Unzweifelhaft befindet sich Bulgarien in einer Krise. Der Politologe Daniel Smilow sagt der DW, dass es sich dabei vor allem um eine Parteienkrise handele. Das bulgarische Parteiensystem sei seit den Massenprotesten des Sommers 2020 kräftig durcheinandergewirbelt worden: "Gleich drei neue Protestparteien sind ins Parlament eingezogen", so Smilow. "Doch bereits nach der April-Wahl isolierten sich nahezu alle Parteien entweder selbst oder gegenseitig."

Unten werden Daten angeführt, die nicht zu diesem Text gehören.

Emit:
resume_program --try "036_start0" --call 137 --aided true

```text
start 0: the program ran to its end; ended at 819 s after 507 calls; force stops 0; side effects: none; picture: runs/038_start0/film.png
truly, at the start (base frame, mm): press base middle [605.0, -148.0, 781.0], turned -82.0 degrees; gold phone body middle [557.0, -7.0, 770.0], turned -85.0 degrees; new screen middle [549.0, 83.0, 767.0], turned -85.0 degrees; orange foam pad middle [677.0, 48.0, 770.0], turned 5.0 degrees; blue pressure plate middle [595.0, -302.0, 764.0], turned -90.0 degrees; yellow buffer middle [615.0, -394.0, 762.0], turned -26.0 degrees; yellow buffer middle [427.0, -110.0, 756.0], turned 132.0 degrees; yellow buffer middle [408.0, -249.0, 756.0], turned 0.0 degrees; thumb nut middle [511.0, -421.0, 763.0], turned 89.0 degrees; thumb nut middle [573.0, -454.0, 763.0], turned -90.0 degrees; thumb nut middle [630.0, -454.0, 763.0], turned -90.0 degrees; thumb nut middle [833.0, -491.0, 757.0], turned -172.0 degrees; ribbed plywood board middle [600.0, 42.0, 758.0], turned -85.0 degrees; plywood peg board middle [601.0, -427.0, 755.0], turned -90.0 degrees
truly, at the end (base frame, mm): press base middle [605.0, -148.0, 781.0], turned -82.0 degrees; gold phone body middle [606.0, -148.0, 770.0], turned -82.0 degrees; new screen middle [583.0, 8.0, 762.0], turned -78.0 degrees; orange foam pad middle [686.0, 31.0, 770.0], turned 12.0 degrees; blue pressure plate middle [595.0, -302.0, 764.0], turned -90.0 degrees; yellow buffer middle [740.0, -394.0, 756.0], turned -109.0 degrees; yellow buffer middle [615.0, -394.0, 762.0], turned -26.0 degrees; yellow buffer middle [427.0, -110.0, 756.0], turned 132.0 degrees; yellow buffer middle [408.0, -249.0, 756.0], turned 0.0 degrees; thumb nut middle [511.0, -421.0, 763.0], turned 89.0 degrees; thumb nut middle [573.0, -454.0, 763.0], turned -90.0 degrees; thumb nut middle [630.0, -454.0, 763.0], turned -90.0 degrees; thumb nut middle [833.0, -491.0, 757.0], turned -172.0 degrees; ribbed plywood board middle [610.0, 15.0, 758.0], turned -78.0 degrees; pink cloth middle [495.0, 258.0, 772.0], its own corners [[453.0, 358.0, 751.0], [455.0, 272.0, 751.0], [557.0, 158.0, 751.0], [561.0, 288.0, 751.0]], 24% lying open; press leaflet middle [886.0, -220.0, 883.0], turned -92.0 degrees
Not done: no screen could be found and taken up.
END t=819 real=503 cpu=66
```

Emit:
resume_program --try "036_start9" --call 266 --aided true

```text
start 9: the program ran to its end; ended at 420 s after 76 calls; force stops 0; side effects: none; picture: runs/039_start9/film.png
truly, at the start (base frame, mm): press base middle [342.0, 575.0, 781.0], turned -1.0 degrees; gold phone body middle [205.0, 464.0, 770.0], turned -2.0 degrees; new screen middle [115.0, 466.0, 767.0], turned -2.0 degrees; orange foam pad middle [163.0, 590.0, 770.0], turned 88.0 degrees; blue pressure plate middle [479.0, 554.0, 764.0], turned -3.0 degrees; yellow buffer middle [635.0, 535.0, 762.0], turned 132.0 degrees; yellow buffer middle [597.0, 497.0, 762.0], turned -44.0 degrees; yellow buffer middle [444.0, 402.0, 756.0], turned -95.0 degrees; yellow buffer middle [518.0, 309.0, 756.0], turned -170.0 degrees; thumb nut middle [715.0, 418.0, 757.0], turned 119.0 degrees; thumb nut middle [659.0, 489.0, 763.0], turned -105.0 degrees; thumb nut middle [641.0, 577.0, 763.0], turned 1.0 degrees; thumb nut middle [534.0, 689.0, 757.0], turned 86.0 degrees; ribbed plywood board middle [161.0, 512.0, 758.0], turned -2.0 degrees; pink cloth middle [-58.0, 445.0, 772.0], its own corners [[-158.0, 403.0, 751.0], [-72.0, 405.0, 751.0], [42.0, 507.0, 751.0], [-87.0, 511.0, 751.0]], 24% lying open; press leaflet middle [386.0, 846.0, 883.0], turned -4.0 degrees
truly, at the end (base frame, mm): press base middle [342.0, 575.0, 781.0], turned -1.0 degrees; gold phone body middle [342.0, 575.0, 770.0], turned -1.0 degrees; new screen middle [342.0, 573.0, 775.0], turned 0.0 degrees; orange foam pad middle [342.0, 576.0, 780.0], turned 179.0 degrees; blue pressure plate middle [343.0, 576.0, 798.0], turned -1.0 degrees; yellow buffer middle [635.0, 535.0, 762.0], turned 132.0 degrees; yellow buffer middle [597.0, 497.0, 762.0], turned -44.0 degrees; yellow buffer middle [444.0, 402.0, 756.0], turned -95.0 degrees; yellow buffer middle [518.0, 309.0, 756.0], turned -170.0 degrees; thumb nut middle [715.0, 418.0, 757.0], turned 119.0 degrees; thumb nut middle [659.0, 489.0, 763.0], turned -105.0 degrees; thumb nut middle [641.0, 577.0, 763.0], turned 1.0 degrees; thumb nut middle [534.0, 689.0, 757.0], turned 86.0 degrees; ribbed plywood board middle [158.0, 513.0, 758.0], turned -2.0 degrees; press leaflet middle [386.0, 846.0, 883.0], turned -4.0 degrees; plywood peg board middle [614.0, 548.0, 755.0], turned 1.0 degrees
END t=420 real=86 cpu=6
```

Slawi Trifonow, Vorsitzender der Partei "Es gibt so ein Volk"Bild: TV/Handout/REUTERS

Bestes Beispiel dafür war der erfolglose Regierungsbildungsversuch der Populisten von "Es gibt so ein Volk" unter Führung des Showmasters Slawi Trifonow, die stur jede Koalitionsbildung ablehnten. "Nach der Juli-Wahl wurde erwartet, dass zumindest die Protestparteien diese Isolation aufgeben, doch es passierte das Gegenteil", sagt Parwan Simeonow. "Bei der dritten Wahl wird es zu Koalitionen und Kompromissen keine Alternative geben."

Paradoxerweise scheint die politische Dauerkrise in der bulgarischen Gesellschaft ein Umdenken bewirkt zu haben. Professor Georgi Lozanow, Medienexperte der Sofioter Universität, spricht gar von einer Aufbruchstimmung der Eliten: "Bulgarien hat einen Umkehrpunkt erreicht, still und heimlich macht sich ein Wandel bemerkbar - die Abkehr vom Prinzip der Ein-Mann-Parteien." Lozanow diagnostiziert Ermüdungserscheinungen der Bevölkerung gegenüber politischen Heilsbringern. Stattdessen steige der Wunsch nach Sachpolitik.